Objection N°2. Ce qui est commun à tout le monde paraît être naturel et n’être pas un péché. Or, comme le rapporte saint Augustin (De Trin., liv. 13, chap. 3), cette parole d’un acteur est reçue de tout le monde : Vous voulez acheter à bon marché et vendre cher : ce qui revient à ces mots de l’Ecriture (Prov., 20, 14) : Cela ne vaut rien, cela ne vaut rien, dit l’acheteur, et dès qu’il se retire, il se glorifie d’avoir l’objet. Il est donc permis de vendre un objet au-dessus et de l’acheter au-dessous de sa valeur.

Réponse à l’objection N°2 : Comme le dit saint Augustin (ibid.), cet acteur, en se regardant lui-même ou en observant les autres, a cru que c’était un sentiment commun à tout le monde de vouloir acheter à bas prix et vendre cher. Mais ce sentiment étant véritablement un vice, on peut arriver à la justice par laquelle on lui résiste et on en triomphe. Et il cite pour exemple quelqu’un qui donna d’un livre (Quand il s’agit de livres, de pierreries, d’objets d’art, etc., il y a des théologiens qui disent qu’on peut regarder le prix de ces choses comme arbitraire. Saint Liguori croit le sentiment contraire plus probable (liv. 3, n° 807).) sa juste valeur à un marchand ignorant qui ne lui demandait qu’une somme modique. D’où il est manifeste que ce désir général n’appartient pas à la nature, mais il provient d’un vice, et c’est pour cette raison qu’il est commun à la multitude qui marche dans la voie large qui est la voie mauvaise.

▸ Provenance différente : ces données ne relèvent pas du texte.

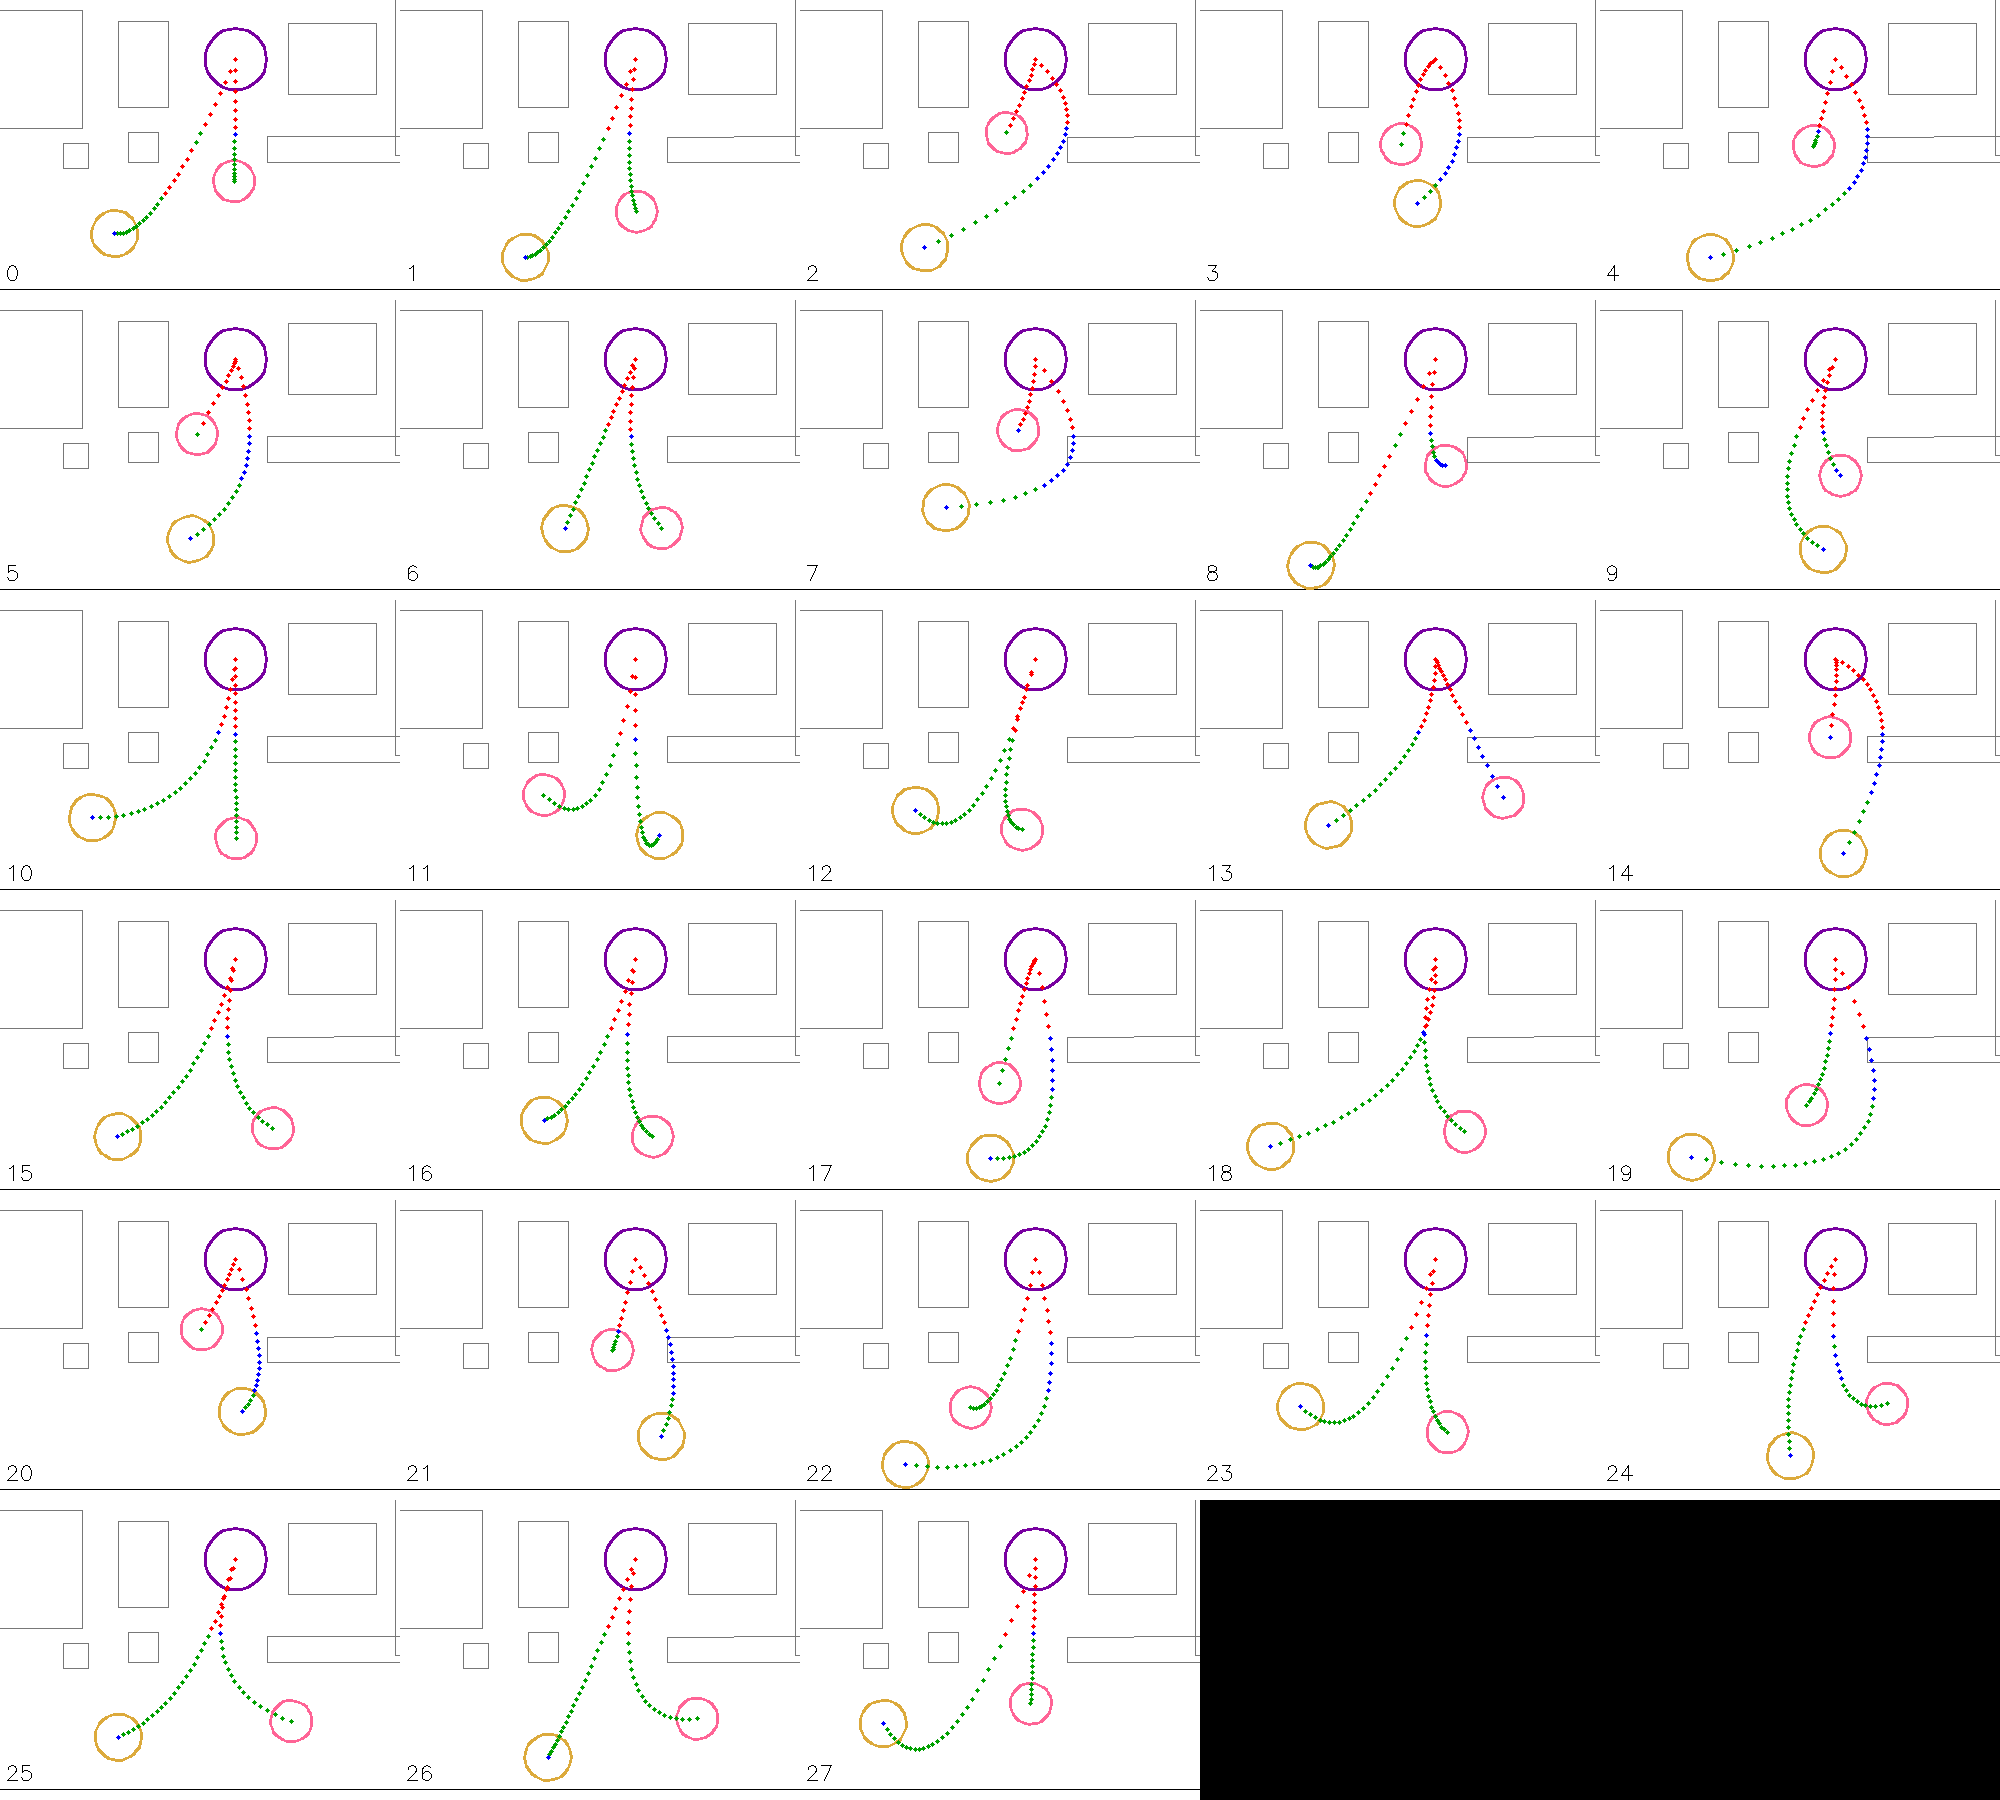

Objection N°3. Il ne paraît pas défendu de faire par convention ce que l’on doit faire d’après les lois de l’honnêteté. Or, suivant Aristote (Eth., liv. 8, chap. 13) dans l’amitié utile la récompense doit être proportionnée d’après l’avantage qu’en a retiré celui qui a reçu le bienfait. Cette récompense surpasse quelquefois la valeur de la chose donnée, comme il arrive quand on a bien besoin d’une chose, soit pour éviter un péril, soit pour obtenir un avantage. Il est donc permis dans un contrat d’achat et de vente de donner une chose pour un prix plus élevé qu’elle ne vaut.

Réponse à l’objection N°3 : Dans la justice commutative on considère principalement l’égalité de la chose ; tandis que dans l’amitié utile on considère l’avantage qu’on en a retiré. C’est pourquoi la récompense doit être alors proportionnée à l’utilité qu’on en retire, tandis que dans l’achat elle doit être égale à la chose.

Mais c’est le contraire. Il est dit (Matth., 7, 12) : Faites aux autres ce que vous voulez qu’ils vous fassent à vous-même. Or, personne ne veut qu’on lui vende une chose au-dessus de sa valeur. Donc personne ne doit vendre une chose à un autre plus qu’elle ne vaut.

Conclusion Quoiqu’il soit défendu et que ce soit une chose injuste en soi que d’acheter une chose moins qu’elle ne vaut ou de la vendre trop cher, cependant on peut licitement par accident, selon la situation de l’acheteur et du vendeur et leur besoin, vendre un objet au-dessus ou l’acheter au-dessous de sa valeur considérée en elle-même, mais on pèche toujours quand on trompe à cet égard.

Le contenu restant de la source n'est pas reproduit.